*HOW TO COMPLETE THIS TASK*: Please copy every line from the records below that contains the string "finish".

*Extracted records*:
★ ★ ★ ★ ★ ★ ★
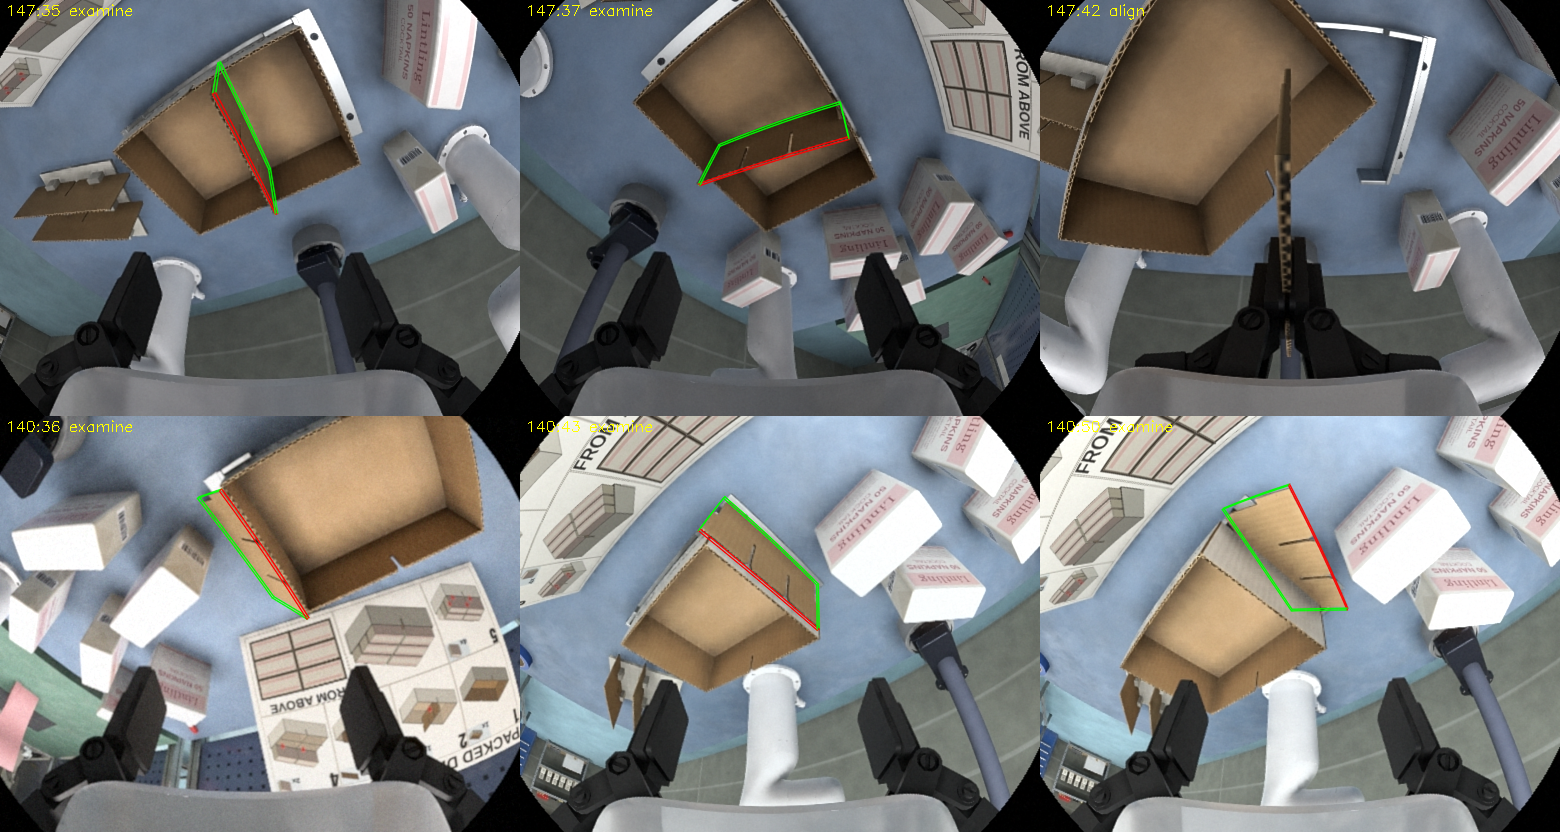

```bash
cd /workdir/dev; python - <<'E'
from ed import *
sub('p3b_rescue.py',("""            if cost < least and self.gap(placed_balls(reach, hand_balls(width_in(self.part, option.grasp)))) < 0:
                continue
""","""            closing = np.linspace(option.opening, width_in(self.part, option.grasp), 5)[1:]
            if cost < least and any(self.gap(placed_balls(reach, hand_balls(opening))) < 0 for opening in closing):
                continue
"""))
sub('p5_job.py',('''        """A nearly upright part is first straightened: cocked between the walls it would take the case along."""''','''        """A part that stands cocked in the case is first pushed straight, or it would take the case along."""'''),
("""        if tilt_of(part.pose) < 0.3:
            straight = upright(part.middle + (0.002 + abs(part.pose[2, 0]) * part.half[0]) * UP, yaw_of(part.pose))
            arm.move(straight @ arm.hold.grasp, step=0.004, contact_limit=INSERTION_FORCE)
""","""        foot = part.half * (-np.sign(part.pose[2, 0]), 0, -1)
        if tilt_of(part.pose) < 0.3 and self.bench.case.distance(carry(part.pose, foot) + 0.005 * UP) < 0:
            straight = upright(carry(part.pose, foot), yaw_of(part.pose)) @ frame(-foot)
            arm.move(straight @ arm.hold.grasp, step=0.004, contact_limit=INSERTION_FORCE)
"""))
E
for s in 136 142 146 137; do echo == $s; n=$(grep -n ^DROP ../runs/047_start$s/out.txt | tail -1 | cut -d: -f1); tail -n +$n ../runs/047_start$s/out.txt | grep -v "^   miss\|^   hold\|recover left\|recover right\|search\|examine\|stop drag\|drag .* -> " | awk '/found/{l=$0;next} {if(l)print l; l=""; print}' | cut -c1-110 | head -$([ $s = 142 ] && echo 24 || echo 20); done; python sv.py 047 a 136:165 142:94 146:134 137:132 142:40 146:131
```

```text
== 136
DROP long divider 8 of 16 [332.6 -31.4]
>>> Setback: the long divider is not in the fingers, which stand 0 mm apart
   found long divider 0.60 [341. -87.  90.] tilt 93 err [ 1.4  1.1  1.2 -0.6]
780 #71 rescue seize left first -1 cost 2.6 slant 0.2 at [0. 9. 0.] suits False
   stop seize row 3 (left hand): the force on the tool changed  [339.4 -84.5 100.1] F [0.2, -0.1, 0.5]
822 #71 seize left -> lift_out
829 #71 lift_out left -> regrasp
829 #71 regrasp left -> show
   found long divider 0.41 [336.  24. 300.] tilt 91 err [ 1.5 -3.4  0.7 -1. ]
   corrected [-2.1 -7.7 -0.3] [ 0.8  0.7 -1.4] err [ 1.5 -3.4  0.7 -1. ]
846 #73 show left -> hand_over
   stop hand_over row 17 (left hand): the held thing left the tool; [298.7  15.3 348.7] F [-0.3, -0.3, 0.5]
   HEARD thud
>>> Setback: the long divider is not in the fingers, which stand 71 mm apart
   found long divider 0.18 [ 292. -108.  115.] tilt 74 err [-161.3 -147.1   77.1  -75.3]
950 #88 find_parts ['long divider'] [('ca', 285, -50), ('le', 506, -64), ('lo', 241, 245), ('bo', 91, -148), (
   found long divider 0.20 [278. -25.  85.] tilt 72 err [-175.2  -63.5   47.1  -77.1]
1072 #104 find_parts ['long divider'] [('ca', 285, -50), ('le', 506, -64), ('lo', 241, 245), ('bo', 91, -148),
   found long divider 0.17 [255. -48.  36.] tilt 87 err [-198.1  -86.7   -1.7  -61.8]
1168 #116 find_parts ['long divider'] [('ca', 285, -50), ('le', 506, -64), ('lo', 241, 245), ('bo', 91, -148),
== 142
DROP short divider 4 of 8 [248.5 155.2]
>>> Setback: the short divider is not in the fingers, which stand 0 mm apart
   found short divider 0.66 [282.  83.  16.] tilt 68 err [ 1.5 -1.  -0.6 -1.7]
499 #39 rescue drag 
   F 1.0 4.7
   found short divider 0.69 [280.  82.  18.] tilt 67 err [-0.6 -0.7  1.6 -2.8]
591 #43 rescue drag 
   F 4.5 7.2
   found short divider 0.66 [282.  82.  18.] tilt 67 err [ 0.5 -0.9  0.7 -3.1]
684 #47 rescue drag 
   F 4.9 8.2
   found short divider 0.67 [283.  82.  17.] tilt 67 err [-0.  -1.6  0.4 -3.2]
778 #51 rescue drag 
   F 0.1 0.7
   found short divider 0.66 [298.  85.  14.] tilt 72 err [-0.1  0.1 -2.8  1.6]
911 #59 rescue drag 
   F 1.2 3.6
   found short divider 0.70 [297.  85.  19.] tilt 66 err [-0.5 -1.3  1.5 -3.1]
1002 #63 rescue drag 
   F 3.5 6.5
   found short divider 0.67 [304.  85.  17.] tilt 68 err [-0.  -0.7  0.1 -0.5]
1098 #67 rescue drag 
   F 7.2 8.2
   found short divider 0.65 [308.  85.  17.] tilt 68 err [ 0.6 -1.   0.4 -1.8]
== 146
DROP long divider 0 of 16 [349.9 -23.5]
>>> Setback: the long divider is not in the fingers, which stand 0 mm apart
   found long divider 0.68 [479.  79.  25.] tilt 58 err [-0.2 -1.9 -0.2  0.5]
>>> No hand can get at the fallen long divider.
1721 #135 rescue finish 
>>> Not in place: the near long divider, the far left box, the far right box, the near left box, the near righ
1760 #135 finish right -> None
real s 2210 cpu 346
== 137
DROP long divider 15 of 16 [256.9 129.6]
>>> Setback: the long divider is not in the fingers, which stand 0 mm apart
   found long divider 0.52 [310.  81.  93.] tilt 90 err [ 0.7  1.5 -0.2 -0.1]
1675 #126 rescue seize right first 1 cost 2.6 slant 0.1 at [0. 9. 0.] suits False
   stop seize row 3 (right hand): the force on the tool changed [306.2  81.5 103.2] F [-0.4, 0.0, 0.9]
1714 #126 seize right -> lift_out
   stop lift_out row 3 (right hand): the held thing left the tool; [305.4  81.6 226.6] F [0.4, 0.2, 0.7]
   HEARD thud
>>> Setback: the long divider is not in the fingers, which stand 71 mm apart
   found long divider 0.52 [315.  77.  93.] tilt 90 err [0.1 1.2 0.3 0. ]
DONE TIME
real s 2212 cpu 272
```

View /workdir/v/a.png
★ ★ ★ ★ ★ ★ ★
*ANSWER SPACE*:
1721 #135 rescue finish 
1760 #135 finish right -> None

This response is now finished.